The increase in visitors to theme parks, cultural attractions, Expo 2020, low-cost hotels, and wedding hotels in Dubai has set Dubai’s hospitality industry on track to expand more beyond 2020. New tourism incentives, such as higher quality standards, new attractions, operating venue upgrades, and brand introductions, are expected to draw new visitors and increase average length of stay. In the meantime, Dubai’s growth and appeal are being fueled by increased investment in airports, executive hotel rooms, and honeymoon suites in Dubai as well as a diversification of the source market.
The number and size of these attractions will likely increase as the Expo 2020 installations are repurposed. Significant tourism growth, such as IMG Worlds of Adventure, Dubai Parks and Resorts, and cultural attractions like The Louvre in Abu Dhabi, are expected to continue to attract leisure travelers for the next decade, according to Sidharth Mehta, partner and head of building construction and real estate at KPMG Lower Gulf.

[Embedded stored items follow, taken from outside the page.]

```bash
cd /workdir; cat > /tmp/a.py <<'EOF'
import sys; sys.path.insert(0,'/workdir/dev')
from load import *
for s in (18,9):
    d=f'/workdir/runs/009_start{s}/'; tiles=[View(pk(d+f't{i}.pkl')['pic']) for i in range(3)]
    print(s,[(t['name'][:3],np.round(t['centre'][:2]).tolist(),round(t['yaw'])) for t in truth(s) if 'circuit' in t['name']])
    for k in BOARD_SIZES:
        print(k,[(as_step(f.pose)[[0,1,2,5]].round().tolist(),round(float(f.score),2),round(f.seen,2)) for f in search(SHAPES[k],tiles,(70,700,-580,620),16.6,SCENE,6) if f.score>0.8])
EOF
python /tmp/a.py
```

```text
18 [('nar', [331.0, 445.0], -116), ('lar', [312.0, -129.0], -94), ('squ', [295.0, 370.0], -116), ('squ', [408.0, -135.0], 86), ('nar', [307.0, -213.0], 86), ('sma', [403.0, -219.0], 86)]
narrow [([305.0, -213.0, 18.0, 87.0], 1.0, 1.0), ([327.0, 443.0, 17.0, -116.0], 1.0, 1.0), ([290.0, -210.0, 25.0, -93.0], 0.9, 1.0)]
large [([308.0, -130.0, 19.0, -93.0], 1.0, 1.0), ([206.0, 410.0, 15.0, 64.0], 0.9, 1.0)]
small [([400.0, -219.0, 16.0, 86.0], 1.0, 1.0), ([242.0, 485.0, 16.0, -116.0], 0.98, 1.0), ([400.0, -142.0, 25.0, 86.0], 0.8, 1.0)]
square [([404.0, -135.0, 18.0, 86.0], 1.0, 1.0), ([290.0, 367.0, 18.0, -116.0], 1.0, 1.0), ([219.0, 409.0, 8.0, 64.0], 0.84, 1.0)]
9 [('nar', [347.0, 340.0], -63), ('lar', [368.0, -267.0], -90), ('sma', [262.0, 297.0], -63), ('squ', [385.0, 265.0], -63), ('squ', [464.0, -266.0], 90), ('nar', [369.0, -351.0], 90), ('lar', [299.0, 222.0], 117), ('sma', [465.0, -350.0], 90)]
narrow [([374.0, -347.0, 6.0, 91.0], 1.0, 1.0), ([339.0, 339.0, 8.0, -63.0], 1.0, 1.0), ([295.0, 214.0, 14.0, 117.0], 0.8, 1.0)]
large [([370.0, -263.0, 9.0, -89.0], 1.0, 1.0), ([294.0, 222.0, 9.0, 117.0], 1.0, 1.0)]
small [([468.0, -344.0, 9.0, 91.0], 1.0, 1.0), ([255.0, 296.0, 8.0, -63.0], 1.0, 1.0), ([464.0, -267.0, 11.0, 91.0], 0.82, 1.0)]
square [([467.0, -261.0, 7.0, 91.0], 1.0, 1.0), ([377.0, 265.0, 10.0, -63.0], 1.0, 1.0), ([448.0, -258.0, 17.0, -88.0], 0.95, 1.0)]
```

The growth in demand from source markets India and China, according to Christopher Lund, associate director for MENA at Colliers International, is a key factor in Dubai’s tourism industry growth. The rapidly increasing middle class in both countries has resulted in an increase in the number of passport holders, allowing for more international travel. The implementation of new visa procedures for Indian and Chinese nationals in Dubai resulted in a double-digit increase in tourist numbers from these countries.
In 2017, the emirate received 15.8 million visitors. Analysts estimate that by 2020, the number of visitors will have risen to 20 million. According to KPMG data, the emirate’s demographics have been forced to diversify as a result of this development. Since last year, the number of tourists from China, Russia, Southeast Asia, Latin America, and Sub-Saharan Africa has increased.
Between Singapore and Paris, there are no major theme parks comparable to those in the UAE. “Dubai’s first forays into theme parks, combined with upcoming supply from Abu Dhabi, could secure the emirate’s position as a major theme park destination,” Mehta said.
Affordable accommodation is on the rise.
Lund believes that, now that Dubai is becoming a hotspot for both mass and niche tourism, the city’s affordable hotels sector will remain a big target for investors through 2020. In 2017, 20 percent of hotel rooms in Dubai were ranked one to three stars, compared to 43 percent in Paris.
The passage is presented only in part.